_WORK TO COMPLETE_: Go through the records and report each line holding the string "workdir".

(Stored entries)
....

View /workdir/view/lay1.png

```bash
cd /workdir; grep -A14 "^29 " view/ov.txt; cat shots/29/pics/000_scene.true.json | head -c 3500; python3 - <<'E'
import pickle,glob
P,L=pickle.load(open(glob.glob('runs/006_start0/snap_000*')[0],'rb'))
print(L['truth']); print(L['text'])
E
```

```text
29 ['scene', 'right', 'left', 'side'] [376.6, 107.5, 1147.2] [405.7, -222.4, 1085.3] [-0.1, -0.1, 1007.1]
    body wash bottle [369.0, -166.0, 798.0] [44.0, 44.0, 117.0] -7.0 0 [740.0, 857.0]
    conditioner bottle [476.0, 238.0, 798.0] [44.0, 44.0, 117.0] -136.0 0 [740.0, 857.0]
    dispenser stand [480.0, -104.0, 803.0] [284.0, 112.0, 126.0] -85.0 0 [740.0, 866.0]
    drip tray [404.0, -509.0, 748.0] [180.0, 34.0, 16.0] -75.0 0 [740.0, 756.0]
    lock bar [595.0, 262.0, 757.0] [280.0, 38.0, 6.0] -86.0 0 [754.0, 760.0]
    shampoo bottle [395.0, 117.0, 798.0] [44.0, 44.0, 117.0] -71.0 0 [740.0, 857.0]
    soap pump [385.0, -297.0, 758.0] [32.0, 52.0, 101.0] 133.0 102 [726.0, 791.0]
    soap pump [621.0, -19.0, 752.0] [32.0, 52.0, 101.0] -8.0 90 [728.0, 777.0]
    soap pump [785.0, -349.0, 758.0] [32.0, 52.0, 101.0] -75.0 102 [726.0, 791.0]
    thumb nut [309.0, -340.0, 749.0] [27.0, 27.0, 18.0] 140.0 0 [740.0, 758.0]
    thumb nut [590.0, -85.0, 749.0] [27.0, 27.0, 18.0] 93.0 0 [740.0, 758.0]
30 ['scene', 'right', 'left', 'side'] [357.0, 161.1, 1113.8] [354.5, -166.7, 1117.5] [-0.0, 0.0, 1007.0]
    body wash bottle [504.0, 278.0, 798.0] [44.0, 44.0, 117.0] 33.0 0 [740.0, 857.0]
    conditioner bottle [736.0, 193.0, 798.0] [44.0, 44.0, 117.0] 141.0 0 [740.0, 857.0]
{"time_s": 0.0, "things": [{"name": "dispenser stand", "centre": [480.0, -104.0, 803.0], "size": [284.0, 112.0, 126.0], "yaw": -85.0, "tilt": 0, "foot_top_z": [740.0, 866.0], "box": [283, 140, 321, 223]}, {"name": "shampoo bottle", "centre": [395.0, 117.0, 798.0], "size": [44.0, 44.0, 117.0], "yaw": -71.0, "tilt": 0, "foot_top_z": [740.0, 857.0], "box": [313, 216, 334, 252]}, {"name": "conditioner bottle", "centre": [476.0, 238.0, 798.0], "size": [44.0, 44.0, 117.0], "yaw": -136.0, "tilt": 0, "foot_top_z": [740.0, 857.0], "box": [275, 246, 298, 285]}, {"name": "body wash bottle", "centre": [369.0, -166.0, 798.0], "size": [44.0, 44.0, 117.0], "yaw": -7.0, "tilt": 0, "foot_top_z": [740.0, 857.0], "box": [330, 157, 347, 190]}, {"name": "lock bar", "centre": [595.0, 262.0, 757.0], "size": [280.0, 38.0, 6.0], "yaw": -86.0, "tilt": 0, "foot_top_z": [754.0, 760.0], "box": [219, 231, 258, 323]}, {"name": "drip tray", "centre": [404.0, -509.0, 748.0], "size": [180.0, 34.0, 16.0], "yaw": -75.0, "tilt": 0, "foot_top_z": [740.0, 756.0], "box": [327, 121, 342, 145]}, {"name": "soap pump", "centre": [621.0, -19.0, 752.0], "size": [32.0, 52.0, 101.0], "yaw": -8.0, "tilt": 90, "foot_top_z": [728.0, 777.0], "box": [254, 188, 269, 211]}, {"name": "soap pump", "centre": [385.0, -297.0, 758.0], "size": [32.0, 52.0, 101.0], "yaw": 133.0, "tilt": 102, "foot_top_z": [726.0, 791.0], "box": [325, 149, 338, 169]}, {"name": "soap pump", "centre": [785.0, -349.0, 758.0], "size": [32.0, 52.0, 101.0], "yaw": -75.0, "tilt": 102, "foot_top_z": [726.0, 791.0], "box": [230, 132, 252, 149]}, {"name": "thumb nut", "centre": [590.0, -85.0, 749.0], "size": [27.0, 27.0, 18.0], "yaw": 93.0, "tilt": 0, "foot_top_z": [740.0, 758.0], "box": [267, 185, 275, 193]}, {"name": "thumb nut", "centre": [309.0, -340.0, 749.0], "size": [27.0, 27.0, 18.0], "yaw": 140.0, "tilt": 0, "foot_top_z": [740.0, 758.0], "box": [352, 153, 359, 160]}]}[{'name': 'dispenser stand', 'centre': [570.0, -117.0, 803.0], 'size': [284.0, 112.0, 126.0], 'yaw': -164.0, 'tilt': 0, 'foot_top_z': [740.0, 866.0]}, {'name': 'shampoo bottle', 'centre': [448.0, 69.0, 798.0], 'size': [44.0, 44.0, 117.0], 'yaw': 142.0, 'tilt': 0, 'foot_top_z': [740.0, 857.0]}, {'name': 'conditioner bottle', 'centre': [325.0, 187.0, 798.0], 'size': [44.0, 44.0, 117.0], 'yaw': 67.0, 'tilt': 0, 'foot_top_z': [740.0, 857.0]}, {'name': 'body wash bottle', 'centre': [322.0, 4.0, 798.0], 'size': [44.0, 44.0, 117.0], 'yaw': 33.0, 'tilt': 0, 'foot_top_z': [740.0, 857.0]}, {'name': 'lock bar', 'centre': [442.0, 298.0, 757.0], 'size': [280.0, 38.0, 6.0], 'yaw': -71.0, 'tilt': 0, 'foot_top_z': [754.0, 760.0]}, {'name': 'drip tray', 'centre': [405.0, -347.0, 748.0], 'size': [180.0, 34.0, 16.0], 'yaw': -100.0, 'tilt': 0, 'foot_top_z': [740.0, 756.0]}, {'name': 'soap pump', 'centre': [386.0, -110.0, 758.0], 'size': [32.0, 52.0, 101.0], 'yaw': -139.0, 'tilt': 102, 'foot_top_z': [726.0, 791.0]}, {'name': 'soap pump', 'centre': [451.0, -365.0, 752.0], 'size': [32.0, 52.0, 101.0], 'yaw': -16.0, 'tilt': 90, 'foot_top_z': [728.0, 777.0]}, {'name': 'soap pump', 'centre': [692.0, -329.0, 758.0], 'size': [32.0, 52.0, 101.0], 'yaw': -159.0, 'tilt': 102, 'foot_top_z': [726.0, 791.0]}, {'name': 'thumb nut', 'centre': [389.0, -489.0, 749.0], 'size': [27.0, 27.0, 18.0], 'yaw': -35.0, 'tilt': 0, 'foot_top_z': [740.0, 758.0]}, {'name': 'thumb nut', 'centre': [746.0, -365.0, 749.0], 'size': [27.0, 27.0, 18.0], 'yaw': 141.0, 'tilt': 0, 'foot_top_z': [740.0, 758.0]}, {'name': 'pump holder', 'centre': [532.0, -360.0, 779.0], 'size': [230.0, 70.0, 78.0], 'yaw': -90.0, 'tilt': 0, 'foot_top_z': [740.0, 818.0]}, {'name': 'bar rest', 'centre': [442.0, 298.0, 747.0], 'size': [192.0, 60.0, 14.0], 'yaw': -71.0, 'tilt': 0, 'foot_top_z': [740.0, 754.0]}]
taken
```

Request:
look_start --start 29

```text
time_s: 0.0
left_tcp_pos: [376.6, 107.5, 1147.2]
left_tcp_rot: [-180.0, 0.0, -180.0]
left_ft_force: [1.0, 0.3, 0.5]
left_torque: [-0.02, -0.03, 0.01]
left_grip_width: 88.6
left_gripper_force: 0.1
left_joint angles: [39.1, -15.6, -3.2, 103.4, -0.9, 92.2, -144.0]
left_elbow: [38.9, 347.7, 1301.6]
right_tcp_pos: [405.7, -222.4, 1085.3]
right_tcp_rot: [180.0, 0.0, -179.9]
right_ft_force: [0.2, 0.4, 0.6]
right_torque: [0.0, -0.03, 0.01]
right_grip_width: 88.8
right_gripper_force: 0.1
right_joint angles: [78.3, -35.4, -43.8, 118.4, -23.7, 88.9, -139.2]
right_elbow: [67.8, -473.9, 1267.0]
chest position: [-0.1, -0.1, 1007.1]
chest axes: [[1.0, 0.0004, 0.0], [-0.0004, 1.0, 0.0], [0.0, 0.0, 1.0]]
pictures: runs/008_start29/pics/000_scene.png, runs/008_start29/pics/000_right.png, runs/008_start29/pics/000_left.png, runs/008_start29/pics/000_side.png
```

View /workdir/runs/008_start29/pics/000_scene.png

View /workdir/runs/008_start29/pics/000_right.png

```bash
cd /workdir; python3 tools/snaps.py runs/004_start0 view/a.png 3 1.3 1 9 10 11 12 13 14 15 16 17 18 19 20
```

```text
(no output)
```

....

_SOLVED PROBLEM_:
View /workdir/view/lay1.png
cd /workdir; grep -A14 "^29 " view/ov.txt; cat shots/29/pics/000_scene.true.json | head -c 3500; python3 - <<'E'
View /workdir/runs/008_start29/pics/000_scene.png
View /workdir/runs/008_start29/pics/000_right.png
cd /workdir; python3 tools/snaps.py runs/004_start0 view/a.png 3 1.3 1 9 10 11 12 13 14 15 16 17 18 19 20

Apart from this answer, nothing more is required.